“Intervista” Ichino: «sui fannulloni non c’è controllo»

10/04/2007
    domenica 8 aprile 2007

    Pagina 24 – Economia & Finanza

    Intervista
    Pietro Ichino

      «Ma sui fannulloni
      non c’è controllo»

        STEFANO LEPRI

        ROMA
        Professor Ichino, ogni volta che si parla di dipendenti pubblici, i sindacalisti se la prendono con lei, perché ha posto il problema di come far lavorare di più i «nullafacenti». Il governo sostiene che con l’accordo di venerdì scorso partirà una misurazione della qualità dei servizi, per poter incentivare chi la migliora. Lei ci spera?

          «Questo era già scritto nel memorandum di intesa firmato il 18 gennaio. L’accordo di venerdì – risponde Pietro Ichino, docente di diritto del lavoro all’Università di Milano – riguarda solo il costo complessivo del rinnovo contrattuale. Resta da stabilire come verranno distribuiti questi soldi: da lì si valuterà la qualità di ciò che è stato firmato».

          Torniamo al memorandum di gennaio, allora.

            «Prevede la valutazione dell’efficienza e della produttività delle strutture; ma non dice su quali gambe camminerà, con quali modalità concrete».

            Il ministro Nicolais proporrà un organo di valutazione esterno, indipendente, «presso un soggetto terzo, ad esempio il Cnel», per misurare la qualità dei servizi resi dagli uffici.

              «Nicolais vuole emendare in senso gradito ai sindacati il progetto di legge, a cui ho collaborato, in discussione sia al Senato sia alla Camera, dove si prevede un’Autorità per la valutazione del personale e delle strutture pubbliche».

              Due testi quasi uguali: quello del Senato, presentato da Antonio Polito, è co-firmato dai capigruppo dell’Ulivo Anna Finocchiaro e Luigi Zanda.

                «Penso che meglio del Cnel funzionerebbe un’istituzione indipendente, fortemente motivata a svolgere il suo compito. Il suo primo compito consisterebbe nell’individuare le strutture delle quali sia chiara l’improduttività, l’inutilità, il sovradimensionamento degli organici. Ci sono molti casi evidentissimi, e per scoprirli non occorrerebbero strumenti sofisticati. Ai dipendenti di queste strutture dovrebbe essere vietato concedere aumenti retributivi fino a che il nodo organizzativo non sia stato risolto. In questo modo si otterrebbe anche di incentivare quei dipendenti ad accettare i trasferimenti, oppure gli altri mutamenti organizzativi necessari».

                La proposta che lei appoggia vorrebbe legare il 30% degli stipendi ai risultati. Pare difficile che si arrivi a questo. Secondo il vicepresidente della Confindustria Alberto Bombassei si rischia che vincano i fannulloni. Invece il leader della Cisl Raffaele Bonanni ha detto a «La Stampa» che non sopporta di sentir parlare di «nullafacenti».

                  «Se i sindacati del settore pubblico vogliono davvero combattere quella generalizzazione ingiusta, che penalizza tutti gli impiegati pubblici, devono accettare misure incisive per la valutazione. Per ora l’hanno accettata solo come principio generale: occorre tradurre il principio in fatti concreti».

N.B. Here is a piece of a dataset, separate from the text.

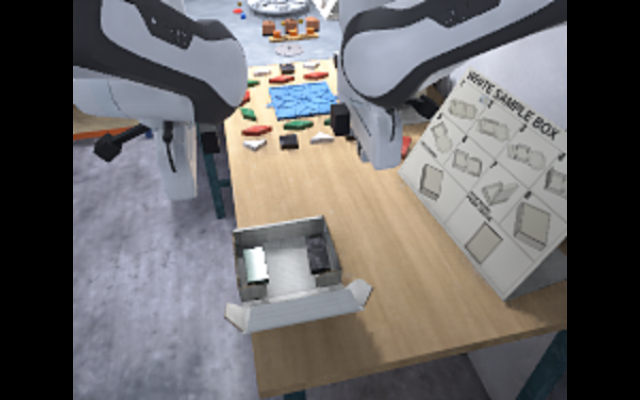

                  Bonanni ribatte che non si può dare la colpa agli impiegati, perché si tratta di difetti di organizzazione e di dirigenza.

                    «Per dirla tutta, è vero che il nodo centrale è costituito dai dirigenti pubblici che non svolgono la funzione loro propria, ma è anche vero che si è fatto di tutto per impedirgli di svolgerla. I dirigenti non possono premiare i migliori, né possono sanzionare chi non fa il suo dovere; in cambio, sono stati esentati anche loro da ogni responsabilità, perché nessuno gli chiede conto dell’efficienza delle strutture a cui sono preposti. C’è un circolo vizioso di irresponsabilità, dall’alto al basso, che occorre rompere».